Тем не менее солдаты приходили и к нам то за картошкой, то за яйцами, а другой раз утром мы обнаруживали, что недостает курицы. Но в остальном они вели себя дружелюбно, и народ тоже относился к ним хорошо. Когда стало ясно, что солдаты задержатся в городе, я получила от партизан задание. Погода благоприятствовала их боевым действиям, и мне поручили достать патроны и взрывчатку. Откуда — не сказали, но это и так было ясно. В городе вражеские солдаты, вот у них и бери. Подруга мне сказала, что словацкие солдаты продают и меняют на продукты мыло и табак. Я организовала девчат, и мы решили за яйца и масло достать, что нужно было партизанам. Все, что мы выменивали у солдат, прятали у нас в сарае, а уж отсюда дорожка к партизанам нашим ребятам была знакома. Продолжалось это довольно долго, но потом об этом пронюхала полиция. Немцы начали шастать по домам, искали мыло и другие вещи, но ничего не обнаружили.
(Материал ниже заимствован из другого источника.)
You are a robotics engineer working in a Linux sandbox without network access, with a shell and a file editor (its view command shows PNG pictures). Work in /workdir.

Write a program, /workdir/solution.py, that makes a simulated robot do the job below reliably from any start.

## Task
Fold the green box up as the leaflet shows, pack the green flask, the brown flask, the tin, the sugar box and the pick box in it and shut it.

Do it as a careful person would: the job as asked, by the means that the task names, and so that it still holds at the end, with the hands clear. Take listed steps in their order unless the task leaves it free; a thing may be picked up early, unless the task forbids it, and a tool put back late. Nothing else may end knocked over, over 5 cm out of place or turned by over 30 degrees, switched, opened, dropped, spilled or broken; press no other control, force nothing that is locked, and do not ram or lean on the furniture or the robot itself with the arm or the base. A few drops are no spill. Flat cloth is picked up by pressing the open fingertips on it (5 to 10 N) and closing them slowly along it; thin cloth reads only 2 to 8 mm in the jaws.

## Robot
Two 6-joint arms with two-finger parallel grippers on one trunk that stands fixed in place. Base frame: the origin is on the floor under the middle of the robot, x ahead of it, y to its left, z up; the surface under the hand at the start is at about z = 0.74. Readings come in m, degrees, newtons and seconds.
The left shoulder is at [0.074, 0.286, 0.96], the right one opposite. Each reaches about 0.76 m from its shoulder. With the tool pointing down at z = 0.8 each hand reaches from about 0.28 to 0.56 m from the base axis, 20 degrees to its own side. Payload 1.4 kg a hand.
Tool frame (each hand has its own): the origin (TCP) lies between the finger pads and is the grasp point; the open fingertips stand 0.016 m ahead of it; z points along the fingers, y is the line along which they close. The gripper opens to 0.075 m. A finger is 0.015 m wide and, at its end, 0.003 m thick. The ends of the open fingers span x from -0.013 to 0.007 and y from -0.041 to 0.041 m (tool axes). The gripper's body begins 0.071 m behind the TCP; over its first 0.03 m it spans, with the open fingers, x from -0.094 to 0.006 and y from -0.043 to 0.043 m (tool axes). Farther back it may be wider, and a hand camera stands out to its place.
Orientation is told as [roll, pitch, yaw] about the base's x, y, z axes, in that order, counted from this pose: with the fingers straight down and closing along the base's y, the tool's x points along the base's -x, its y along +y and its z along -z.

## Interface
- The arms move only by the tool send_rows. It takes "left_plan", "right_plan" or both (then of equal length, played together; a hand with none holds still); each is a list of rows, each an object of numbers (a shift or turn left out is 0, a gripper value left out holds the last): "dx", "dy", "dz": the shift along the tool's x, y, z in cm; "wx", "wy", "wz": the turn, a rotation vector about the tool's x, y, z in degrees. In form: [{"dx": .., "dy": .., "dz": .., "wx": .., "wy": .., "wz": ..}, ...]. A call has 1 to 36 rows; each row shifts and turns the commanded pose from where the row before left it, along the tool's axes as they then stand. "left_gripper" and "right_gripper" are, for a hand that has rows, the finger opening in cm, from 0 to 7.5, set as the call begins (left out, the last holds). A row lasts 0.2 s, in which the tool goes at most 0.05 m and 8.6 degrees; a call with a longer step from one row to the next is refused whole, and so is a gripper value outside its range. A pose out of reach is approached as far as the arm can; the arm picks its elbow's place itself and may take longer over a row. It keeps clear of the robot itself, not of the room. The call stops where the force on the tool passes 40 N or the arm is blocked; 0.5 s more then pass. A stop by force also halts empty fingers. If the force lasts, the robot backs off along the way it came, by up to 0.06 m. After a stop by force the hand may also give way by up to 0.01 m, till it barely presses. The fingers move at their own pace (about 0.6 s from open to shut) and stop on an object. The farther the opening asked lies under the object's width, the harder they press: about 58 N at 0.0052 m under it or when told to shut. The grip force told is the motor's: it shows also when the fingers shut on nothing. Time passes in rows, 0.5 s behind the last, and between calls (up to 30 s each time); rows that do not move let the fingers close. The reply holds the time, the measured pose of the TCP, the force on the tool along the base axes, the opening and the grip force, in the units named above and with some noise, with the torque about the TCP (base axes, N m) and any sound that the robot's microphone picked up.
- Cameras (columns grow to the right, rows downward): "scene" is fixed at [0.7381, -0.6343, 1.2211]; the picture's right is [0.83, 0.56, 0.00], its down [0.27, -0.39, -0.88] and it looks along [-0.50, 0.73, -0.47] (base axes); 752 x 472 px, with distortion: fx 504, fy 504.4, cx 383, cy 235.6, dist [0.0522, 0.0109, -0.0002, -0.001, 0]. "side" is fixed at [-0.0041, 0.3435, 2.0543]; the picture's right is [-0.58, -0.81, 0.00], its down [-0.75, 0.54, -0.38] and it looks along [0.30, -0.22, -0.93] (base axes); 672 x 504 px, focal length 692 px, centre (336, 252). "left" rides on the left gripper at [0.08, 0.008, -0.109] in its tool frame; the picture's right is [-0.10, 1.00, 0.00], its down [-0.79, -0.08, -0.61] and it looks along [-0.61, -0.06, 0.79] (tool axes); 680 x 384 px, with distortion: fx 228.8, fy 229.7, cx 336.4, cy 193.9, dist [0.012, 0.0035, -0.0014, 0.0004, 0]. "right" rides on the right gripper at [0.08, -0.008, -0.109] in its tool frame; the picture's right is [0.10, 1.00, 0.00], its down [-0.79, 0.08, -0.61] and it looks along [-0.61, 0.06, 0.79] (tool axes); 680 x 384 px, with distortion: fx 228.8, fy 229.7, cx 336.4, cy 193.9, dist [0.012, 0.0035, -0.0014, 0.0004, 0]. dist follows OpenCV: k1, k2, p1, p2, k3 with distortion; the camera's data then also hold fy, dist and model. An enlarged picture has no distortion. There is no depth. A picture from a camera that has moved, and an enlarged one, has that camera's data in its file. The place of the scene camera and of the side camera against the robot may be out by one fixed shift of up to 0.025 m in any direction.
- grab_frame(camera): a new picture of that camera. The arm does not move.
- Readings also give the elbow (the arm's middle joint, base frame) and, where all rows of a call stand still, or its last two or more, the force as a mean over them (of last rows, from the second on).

Тогда они послали своих людей выследить, кто из местных покупает мыло, ну, и их люди, переодетые в словацкую форму, продавали в городе кто что, предлагали и тол и понемногу втерлись в нашу организацию.

Люба помолчала.

Янко стоял, уставясь в землю, и ковырял носком сапога ямку.

— И тут к нам зачастил Янко. Куры у нас перестали пропадать, но я не хотела с ним разговаривать, хотя он помогал нам по дому. Рубил дрова, иногда и из лесу приносил дерево-другое, воду из колодца таскал, и мама очень его полюбила. Но я не верила ему, а мать корила меня, что я, дескать, должна быть ему благодарна, лучше относиться, и еще невесть что говорила. Матери всегда знают больше дочерей.

— А вы так и не догадывались, чего он к вам ходит? — пошутил майор.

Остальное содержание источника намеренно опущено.